La sonnerie retentit dans l'enceinte du lycée, les étudiants fermèrent leurs trousses dans un son commun et s'empressèrent d'engouffrer leurs affaires au fin fond de leurs sacs. Thomas sentit son estomac se tordre de cette délicieuse appréhension, d'un sentiment dangereusement bon. Il jeta un œil à son professeur en papillonnant des cils, l'observa ranger soigneusement ses cours dans sa mallette en cuir, le regard caché par les mèches blondes qui ondulaient le long de son front aussi blanc que la porcelaine.
« Tom, tu manges à la cafétéria ? demanda Minho alors qu'il enfilait une lanière de son sac sur son épaule.
— Je vous y rejoindrai plus tard. Je dois parler au prof. »
Le garçon répondit par un grognement dubitatif, n'attendant pas plus longtemps avant de rejoindre leur groupe d'amis marchant déjà en direction des casiers. La classe se vida rapidement, les chaises rangées de travers, les résidus de gommes sur les tables et les papiers abandonnés au sol semblèrent perdre leur joie excitante et vivante aux yeux de Thomas, dépassé par le silence si soudain qu'avaient laissé les élèves derrière leur passage. Il alla doucement jusqu'au bureau de son professeur, celui-ci ne le remarqua que lorsqu'il s'éclaircit légèrement la voix.
« Edison. Avez-vous encore des questions ? »
Thomas frémit de plaisir à l'écoute de son timbre grave et soyeux, presque onctueux, flexueux, qui le caressait d'une distance chaleureuse, fermement lointaine.
« Je me demandais comment vous vouliez que nous présentions l'évaluation finale... introduisit Thomas, mais l'adulte le coupa bien vite par un claquement de langue.
— Vous avez passé les trois derniers cours à me questionner à ce sujet. Je crois bien que vous savez tout ce que vous devez savoir.
— Oui, mais... réfléchit-il pour contredire. Je me perds parmi toutes ces consignes.
— Toutes ces consignes ? releva-t-il, haussant un sourcil. Il suffit de faire une dissertation complète sur la poésie d'Emily Dickinson, bien évidemment, entièrement en anglais.
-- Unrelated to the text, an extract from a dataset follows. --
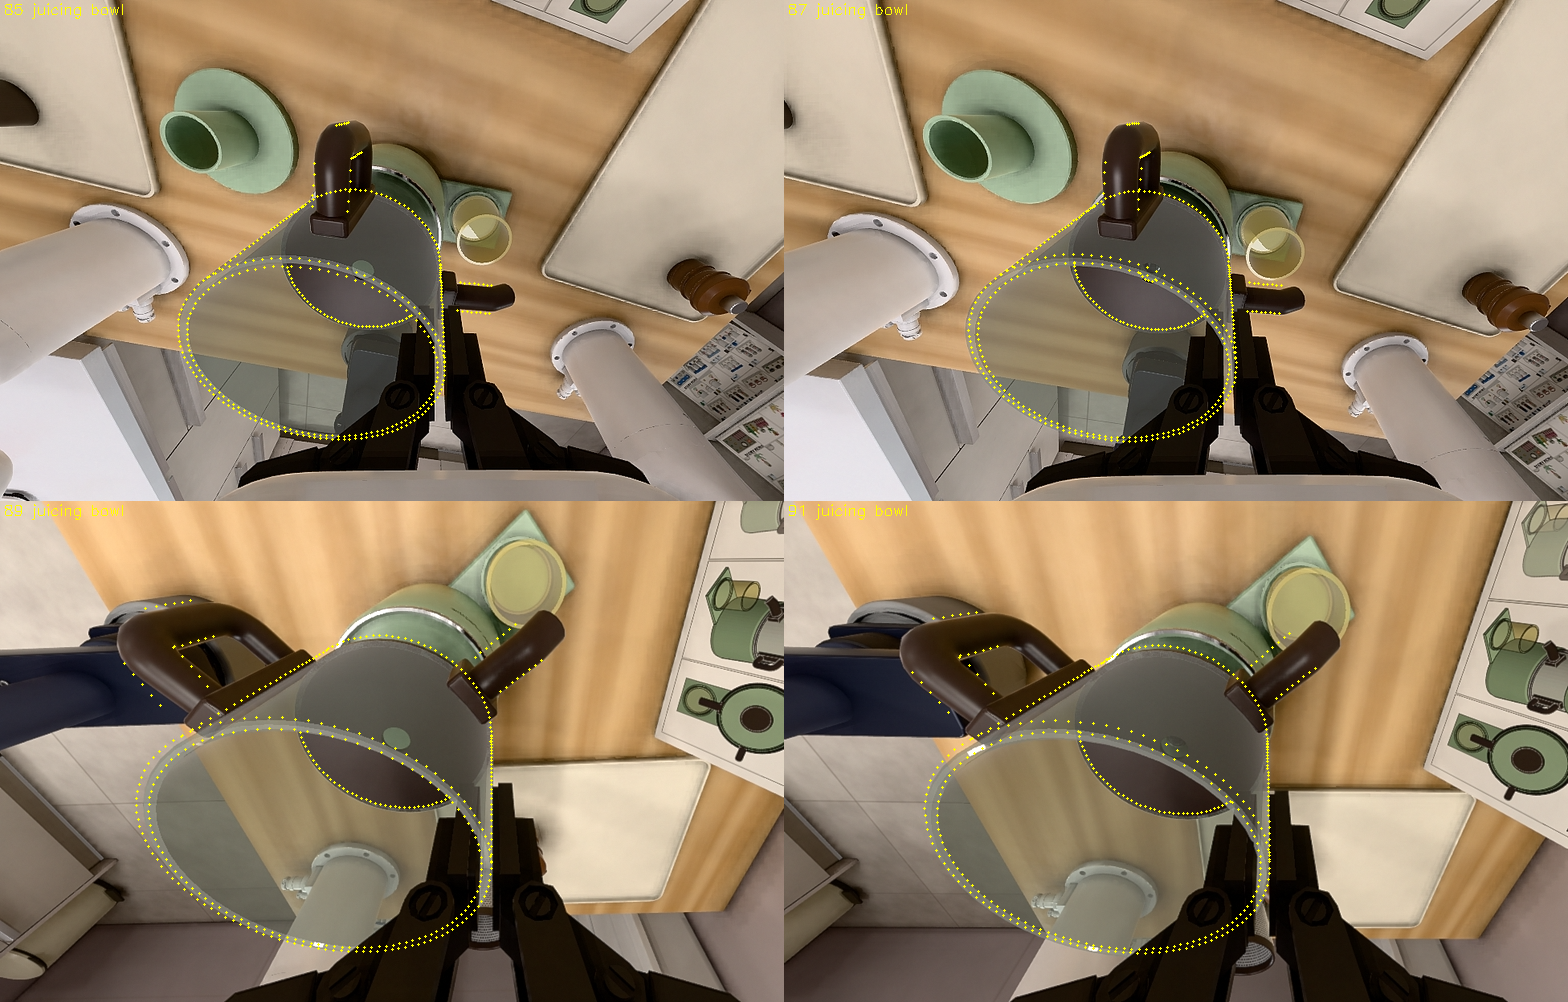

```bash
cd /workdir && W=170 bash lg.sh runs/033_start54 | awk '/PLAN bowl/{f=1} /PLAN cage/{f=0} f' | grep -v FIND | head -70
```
Nous travaillons sa littérature depuis le début du trimestre. Il n'y a rien d'autre à comprendre, Thomas.
— Oui, mais...
— Vous êtes quelqu'un de brillant, je sais que vous ne vous tenez pas ici devant moi pour récolter de simples précisions sur ce que vous savez déjà bien trop. Que voulez-vous réellement, Edison ? »
Thomas esquissa l'ombre d'un sourire, sûrement trop pris par l'heureuse excitation qui grimpait dans son cœur pour assumer entièrement sa présence.
« Rien, professeur. Je m'assure d'avoir compris le sujet, voilà tout.
— Eh bien... malgré votre inattention durant les classes et vos regards rêveurs, vous avez obtenu d'excellentes notes jusqu'ici, vous avez dépassé chacun de vos camarades. Vous n'avez pas à vous assurer de quoi que ce soit.
— C'est de votre faute, si je suis inattentif à vos paroles.
— Je ne vous intéresse donc pas ? fit-il d'un rire sarcastique.
— À l'inverse, vous m'intéressez trop. Il est dur de se concentrer sur Dickinson lorsque vous vous tenez sous mes yeux.
— J... Je vous demande pardon ? bredouilla-t-il après un instant de silence.
— Ne jouez pas l'étonné, monsieur Isaac. Je vous vois triturer votre lèvre dès que vous me regardez, je vous vois aussi m'admirer minutieusement lorsque je travaille. Vous savez qu'il y a des rumeurs à propos de nous ?
— Des... Des rumeurs...? blanchit l'adulte, reculant son dos tandis qu'il agrippait les bords de son bureau.
— Toute la classe murmure derrière notre dos lorsque vous vous penchez par-dessus ma table pour m'expliquer je ne sais quelle allitération que je n'aurais su repérer, c'est l'exacte même chose lorsque vous m'interrogez en me dévorant des yeux.